Back in the early '60s, critic Manny Farber wrote an important essay titled "White Elephant Art and Termite Art." In the realm of cinema, White Elephant Art referred to "films" that, haunted by the European tradition, longed to be masterpieces. Termite Art referred to "movies" that never intended to get within a mile of respectability but nevertheless had a way of burrowing into the foundation of American culture, reducing the firewall between high and low art to sawdust. In contemporary terms, Gandhi is White Elephant Art. So are Dances with Wolves and Driving Miss Daisy. All three won the Academy Award for Best Picture. And if true Termite Art is a little harder to find these days, what with the firewall gone and Lord of the Rings considered Oscar material, how about The Blair Witch Project, which came out of nowhere and at least had studio executives reshuffling their rolodexes for a while.

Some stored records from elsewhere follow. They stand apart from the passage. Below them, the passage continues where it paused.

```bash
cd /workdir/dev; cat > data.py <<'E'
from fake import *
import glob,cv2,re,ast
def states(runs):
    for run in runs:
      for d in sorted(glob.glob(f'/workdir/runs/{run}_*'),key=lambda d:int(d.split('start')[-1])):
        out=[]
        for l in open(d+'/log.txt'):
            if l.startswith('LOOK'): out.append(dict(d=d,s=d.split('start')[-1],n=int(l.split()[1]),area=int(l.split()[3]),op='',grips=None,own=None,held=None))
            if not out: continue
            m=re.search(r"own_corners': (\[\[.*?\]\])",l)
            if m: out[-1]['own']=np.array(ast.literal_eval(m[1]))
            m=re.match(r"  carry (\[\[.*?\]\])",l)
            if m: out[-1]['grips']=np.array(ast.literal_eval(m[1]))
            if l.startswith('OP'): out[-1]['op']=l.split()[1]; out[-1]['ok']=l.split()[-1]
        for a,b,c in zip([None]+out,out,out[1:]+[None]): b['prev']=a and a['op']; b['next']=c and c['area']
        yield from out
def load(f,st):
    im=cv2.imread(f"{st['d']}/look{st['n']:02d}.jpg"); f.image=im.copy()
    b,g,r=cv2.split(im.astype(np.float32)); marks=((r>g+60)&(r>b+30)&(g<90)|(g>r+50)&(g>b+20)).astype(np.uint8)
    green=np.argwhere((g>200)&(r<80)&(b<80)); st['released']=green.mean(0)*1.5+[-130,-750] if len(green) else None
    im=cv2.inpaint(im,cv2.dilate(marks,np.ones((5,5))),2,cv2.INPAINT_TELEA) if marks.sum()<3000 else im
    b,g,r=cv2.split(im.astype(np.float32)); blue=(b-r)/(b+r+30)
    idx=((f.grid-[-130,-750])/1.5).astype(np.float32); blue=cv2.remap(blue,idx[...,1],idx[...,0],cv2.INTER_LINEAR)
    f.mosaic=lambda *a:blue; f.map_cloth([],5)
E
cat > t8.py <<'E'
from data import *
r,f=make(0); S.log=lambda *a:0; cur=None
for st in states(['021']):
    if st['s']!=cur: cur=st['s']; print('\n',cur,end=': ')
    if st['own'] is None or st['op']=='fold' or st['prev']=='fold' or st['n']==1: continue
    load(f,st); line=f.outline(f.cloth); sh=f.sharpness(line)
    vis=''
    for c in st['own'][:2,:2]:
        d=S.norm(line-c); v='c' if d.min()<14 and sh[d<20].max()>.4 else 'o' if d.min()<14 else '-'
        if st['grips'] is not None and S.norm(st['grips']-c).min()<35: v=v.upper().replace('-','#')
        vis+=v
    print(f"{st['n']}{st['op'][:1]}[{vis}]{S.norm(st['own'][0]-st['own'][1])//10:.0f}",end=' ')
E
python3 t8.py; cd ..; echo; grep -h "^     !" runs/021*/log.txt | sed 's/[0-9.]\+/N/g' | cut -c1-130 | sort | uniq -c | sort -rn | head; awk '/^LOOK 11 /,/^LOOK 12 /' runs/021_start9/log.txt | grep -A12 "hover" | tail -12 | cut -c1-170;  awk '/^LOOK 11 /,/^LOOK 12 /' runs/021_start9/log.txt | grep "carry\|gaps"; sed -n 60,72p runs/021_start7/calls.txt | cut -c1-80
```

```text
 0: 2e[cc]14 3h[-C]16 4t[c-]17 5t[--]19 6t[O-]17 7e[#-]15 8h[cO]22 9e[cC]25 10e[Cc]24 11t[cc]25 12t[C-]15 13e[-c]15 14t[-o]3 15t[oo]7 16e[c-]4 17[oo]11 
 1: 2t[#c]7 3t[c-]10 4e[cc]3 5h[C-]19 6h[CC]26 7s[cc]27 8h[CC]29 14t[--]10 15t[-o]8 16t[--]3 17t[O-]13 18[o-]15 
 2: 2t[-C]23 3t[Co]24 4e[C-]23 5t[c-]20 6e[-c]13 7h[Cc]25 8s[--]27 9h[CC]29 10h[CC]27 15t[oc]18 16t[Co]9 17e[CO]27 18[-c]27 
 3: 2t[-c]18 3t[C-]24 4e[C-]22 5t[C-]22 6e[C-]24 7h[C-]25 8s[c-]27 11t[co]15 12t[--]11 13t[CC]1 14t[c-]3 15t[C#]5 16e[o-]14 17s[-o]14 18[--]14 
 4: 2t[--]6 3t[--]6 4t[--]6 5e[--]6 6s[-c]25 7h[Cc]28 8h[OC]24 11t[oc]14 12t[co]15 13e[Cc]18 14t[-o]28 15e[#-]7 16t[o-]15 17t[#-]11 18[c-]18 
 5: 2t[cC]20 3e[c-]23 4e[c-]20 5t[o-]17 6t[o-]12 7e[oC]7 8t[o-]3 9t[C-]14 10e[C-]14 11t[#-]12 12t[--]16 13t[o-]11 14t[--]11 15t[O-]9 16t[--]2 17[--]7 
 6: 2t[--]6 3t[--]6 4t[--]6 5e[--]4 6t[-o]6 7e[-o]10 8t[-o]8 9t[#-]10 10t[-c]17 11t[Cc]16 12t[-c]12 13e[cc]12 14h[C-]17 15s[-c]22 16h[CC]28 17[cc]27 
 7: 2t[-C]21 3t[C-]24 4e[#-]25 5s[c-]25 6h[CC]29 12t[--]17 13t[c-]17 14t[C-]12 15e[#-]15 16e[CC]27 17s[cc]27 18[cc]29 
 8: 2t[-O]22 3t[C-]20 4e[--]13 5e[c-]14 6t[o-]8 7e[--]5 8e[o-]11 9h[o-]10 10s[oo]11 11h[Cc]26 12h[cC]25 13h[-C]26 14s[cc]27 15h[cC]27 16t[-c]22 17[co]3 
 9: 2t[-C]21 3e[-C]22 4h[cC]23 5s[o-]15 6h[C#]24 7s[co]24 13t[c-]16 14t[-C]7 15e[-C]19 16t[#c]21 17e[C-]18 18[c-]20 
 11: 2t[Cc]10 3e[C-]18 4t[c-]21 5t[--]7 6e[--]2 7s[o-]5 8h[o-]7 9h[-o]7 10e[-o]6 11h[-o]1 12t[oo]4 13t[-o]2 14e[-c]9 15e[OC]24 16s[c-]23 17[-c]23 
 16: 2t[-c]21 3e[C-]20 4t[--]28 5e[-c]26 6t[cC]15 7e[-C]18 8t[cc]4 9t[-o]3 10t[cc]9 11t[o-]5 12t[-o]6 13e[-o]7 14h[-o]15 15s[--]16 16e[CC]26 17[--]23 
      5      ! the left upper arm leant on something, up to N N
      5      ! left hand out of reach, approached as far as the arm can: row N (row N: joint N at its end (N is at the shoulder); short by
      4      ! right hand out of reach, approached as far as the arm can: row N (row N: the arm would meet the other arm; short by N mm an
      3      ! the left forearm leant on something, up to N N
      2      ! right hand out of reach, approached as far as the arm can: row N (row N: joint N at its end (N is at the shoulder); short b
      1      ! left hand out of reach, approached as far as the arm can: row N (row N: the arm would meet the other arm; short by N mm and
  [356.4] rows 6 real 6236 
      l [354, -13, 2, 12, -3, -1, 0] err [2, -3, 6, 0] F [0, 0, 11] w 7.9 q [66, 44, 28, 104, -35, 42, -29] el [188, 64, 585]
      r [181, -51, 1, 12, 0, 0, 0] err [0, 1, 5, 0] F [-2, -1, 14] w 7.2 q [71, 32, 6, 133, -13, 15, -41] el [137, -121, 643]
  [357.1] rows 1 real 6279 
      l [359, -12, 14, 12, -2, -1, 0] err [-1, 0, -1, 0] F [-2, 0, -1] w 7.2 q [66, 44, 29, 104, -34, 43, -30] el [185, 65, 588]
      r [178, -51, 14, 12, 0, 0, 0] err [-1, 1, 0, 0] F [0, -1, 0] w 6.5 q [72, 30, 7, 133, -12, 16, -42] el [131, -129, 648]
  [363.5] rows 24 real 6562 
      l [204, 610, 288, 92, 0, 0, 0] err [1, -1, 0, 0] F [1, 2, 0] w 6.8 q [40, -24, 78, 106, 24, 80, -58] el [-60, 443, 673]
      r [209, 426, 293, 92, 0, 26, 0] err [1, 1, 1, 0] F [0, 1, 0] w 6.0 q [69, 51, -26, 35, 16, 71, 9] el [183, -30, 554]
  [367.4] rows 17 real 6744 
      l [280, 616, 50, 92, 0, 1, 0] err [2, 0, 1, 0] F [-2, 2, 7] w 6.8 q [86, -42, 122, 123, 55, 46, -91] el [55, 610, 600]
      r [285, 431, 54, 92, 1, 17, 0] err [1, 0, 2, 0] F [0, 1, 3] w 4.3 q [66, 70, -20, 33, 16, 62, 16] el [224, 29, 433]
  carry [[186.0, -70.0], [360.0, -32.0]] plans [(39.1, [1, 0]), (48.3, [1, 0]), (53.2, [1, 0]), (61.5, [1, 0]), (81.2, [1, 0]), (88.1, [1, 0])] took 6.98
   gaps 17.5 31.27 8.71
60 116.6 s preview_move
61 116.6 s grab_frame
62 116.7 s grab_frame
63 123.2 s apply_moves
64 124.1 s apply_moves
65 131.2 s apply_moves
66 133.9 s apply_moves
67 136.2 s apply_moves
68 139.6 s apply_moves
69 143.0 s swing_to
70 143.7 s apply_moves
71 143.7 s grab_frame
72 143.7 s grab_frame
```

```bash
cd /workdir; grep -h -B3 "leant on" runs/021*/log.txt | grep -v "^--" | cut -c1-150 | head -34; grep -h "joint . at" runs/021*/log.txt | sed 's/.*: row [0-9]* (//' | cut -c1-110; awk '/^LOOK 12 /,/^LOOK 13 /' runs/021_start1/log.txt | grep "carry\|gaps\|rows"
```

A great big white elephant, Sam Mendes' Road to Perdition is paved with good intentions. It wants to send an important message about fathers and sons, which is that sons never really know their fathers. "If you want to send a message," Samuel Goldwyn famously quipped, "call Western Union." Mendes doesn't call Western Union. He calls cinematographer Conrad Hall, who's been capturing beauty ' including Mendes' Oscar winner American Beauty ' on film for over 30 years. Between the two of them, they've dressed up Mendes' pair of movies in Oscar-night finery. Starring Tom Hanks as a '30s Chicago-area hit man who turns on the mob when the mob turns on his family, Road to Perdition is one oil painting after another, the screen still wet with inky blacks and slushy whites and every imaginable shade of brown, especially the gold ones. Instead of a movie, we get motion pictures at an exhibition.
I'm exaggerating, I suppose. Road to Perdition has all the elements we associate with a movie: plot, characters, dialogue. But everything seems swamped in this funereal tone that's supposed to remind us of movies like The Godfather and Unforgiven. The movie opens with a funeral (an Irish wake, actually), and Mendes seems less interested in the assembled thugs than in the water droplets that slowly drip from the ice-packed casket. "There is water everywhere in the film," Mendes told The New York Times, "and it represents the mutability of life." (So that's what it represents.) You'd never know from watching this white elephant lumber across the screen that it's born of termites ' specifically, a comic-book novel written by Max Allan Collins and illustrated by Richard Piers Rayner. About the only things Mendes and his scriptwriters have held on to are the comic's story and its paper-thin characters.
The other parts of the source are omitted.